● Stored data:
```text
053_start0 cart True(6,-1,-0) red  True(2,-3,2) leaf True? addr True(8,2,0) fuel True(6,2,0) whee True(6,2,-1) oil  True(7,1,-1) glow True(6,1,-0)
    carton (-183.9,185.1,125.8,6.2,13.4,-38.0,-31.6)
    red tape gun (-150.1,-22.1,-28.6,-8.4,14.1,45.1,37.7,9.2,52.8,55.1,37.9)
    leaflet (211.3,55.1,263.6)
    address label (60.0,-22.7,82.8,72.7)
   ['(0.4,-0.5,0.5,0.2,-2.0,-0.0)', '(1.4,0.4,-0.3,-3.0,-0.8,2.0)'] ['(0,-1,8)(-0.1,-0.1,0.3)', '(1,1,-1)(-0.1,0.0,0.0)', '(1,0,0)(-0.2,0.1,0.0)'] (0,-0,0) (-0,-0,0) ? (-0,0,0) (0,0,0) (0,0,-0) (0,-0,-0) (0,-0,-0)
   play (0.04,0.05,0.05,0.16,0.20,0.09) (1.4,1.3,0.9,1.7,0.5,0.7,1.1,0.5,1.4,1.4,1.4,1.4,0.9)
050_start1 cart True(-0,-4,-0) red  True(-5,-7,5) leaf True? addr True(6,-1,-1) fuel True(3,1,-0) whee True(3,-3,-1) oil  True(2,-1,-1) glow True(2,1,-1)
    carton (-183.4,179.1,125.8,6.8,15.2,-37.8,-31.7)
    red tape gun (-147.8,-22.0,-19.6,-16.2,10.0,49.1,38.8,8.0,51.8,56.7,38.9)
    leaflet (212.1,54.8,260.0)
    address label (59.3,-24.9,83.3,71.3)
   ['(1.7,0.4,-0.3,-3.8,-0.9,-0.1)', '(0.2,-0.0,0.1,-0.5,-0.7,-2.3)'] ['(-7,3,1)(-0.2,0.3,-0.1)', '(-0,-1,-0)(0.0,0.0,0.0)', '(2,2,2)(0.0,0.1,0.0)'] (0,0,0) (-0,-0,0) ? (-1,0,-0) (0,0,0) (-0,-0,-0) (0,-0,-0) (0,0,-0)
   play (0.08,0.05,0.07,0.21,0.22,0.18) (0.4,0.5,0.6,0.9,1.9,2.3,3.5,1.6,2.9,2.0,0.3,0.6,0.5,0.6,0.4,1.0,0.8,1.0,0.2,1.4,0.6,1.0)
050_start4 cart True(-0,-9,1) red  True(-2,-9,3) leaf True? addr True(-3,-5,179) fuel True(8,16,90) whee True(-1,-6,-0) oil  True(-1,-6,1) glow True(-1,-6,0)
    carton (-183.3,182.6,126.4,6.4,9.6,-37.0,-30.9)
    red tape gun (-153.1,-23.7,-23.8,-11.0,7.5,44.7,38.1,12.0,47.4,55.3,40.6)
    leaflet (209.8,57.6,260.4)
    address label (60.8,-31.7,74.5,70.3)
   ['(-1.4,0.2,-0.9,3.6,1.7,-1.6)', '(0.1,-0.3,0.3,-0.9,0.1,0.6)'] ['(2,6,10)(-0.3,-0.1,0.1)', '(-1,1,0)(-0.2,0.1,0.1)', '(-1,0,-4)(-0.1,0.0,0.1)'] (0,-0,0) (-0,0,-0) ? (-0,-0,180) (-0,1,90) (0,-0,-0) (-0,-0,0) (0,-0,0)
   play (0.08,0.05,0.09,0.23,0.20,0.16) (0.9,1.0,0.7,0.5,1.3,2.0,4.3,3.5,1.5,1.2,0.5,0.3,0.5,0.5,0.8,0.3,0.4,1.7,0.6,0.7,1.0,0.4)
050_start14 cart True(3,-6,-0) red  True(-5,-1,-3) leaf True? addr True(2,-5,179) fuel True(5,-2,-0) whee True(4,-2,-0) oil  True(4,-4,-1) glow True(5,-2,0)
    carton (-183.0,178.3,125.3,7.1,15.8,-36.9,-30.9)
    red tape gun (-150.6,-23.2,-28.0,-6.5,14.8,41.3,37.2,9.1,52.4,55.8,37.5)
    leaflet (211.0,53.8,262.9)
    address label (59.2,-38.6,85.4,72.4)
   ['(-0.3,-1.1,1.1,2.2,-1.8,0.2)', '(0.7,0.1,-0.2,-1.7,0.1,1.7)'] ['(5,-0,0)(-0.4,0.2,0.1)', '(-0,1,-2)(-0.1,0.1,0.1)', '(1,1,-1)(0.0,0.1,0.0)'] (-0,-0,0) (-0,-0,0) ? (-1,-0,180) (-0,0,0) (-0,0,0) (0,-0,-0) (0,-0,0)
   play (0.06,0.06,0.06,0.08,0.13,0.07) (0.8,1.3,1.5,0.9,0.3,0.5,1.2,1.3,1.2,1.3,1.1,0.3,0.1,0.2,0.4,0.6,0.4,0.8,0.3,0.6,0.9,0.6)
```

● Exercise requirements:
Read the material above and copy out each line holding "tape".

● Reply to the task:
    red tape gun (-150.1,-22.1,-28.6,-8.4,14.1,45.1,37.7,9.2,52.8,55.1,37.9)
    red tape gun (-147.8,-22.0,-19.6,-16.2,10.0,49.1,38.8,8.0,51.8,56.7,38.9)
    red tape gun (-153.1,-23.7,-23.8,-11.0,7.5,44.7,38.1,12.0,47.4,55.3,40.6)
    red tape gun (-150.6,-23.2,-28.0,-6.5,14.8,41.3,37.2,9.1,52.4,55.8,37.5)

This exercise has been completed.